Successive opening of the Fermi surface in doped N-leg Hubbard ladders

Abstract

We study the effect of doping away from half-filling in weakly (but finitely) interacting N-leg Hubbard ladders using renormalization group and bosonization techniques. For a small on-site repulsion U, the N-leg Hubbard ladders are equivalent to a N-band model, where at half-filling the Fermi velocities are v1=vN<v2=vN-1<... We then obtain a hierarchy of energy-scales, where the band pairs (j,N+1-j) are successively frozen out.
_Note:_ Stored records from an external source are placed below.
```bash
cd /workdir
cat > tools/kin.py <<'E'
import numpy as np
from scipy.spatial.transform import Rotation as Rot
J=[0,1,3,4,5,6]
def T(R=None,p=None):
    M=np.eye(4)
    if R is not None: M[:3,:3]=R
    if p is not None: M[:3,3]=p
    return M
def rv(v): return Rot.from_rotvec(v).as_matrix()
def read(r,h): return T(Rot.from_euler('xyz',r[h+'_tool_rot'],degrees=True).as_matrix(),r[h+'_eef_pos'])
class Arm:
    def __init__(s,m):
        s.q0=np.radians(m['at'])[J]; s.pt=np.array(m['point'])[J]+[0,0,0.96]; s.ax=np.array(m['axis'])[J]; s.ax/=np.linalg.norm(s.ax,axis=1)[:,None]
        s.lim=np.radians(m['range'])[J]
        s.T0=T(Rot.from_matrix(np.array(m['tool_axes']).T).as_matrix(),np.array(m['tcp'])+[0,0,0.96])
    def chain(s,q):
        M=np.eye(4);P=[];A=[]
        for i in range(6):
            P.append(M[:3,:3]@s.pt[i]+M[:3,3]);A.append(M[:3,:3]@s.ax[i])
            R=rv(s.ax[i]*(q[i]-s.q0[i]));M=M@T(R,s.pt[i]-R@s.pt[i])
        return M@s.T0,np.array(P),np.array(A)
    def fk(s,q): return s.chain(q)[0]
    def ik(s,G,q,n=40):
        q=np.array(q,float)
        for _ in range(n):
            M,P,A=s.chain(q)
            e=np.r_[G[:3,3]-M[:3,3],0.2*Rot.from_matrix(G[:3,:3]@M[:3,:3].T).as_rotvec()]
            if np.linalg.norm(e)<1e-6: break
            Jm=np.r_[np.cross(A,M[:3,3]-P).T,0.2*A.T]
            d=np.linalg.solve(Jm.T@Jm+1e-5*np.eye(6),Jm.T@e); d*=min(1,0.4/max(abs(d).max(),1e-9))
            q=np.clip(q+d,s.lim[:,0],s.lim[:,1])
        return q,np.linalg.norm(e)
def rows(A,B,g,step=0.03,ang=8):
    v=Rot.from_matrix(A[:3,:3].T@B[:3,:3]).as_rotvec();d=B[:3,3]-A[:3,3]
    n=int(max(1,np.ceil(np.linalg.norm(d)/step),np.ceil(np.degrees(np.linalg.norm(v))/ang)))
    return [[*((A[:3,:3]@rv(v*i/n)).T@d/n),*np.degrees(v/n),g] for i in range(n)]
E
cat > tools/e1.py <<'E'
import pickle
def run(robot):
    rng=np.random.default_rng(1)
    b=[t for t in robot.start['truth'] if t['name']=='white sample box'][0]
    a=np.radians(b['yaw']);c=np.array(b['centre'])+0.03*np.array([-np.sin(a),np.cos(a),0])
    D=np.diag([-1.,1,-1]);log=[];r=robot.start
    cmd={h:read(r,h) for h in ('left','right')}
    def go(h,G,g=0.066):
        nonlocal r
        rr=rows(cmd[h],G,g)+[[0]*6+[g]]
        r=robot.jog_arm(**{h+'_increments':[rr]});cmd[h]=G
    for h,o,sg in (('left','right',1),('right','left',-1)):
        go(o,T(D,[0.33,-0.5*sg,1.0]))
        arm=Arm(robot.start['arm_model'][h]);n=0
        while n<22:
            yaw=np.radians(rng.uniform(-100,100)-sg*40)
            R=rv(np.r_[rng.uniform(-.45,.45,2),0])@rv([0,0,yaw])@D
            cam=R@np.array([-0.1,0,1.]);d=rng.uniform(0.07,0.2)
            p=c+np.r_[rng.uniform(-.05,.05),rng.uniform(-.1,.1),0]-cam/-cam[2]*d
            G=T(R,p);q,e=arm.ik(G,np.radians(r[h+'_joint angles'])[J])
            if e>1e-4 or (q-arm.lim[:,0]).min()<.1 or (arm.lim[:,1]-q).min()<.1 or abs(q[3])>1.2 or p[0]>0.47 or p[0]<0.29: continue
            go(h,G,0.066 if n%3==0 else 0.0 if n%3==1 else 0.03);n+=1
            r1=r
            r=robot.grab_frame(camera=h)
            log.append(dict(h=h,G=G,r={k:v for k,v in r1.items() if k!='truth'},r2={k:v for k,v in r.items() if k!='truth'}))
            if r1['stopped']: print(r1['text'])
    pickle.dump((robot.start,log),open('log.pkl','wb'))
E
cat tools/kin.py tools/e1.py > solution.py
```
The low-energy Hamiltonian is then the sum of N/2 (or (N-1)/2 for N odd) two-leg ladder Hamiltonians without gapless excitations (plus a single chain for N odd with one gapless spin mode), similar to the N-leg Heisenberg spin-ladders. The energy-scales lead to a hierarchy of gaps. Upon doping away from half-filling, the holes enter first the band(s) with the smallest gap: For odd N, the holes enter first the nonbonding band (N+1)/2 and the phase is a Luttinger liquid, while for even N, the holes enter first the band pair (N/2,N/2+1) and the phase is a Luther-Emery liquid, similar to numerical treatments of the t-J model, i.e., at and close to half-filling, the phases of the Hubbard ladders for small and large U are the same. For increasing doping, hole-pairs subsequently enter at critical dopings the other band pairs (j,N+1-j) (accompanied by a diverging compressibility): The Fermi surface is successively opened by doping, starting near the wave vector (pi/2,pi/2). Explicit calculations are given for the cases N=3,4.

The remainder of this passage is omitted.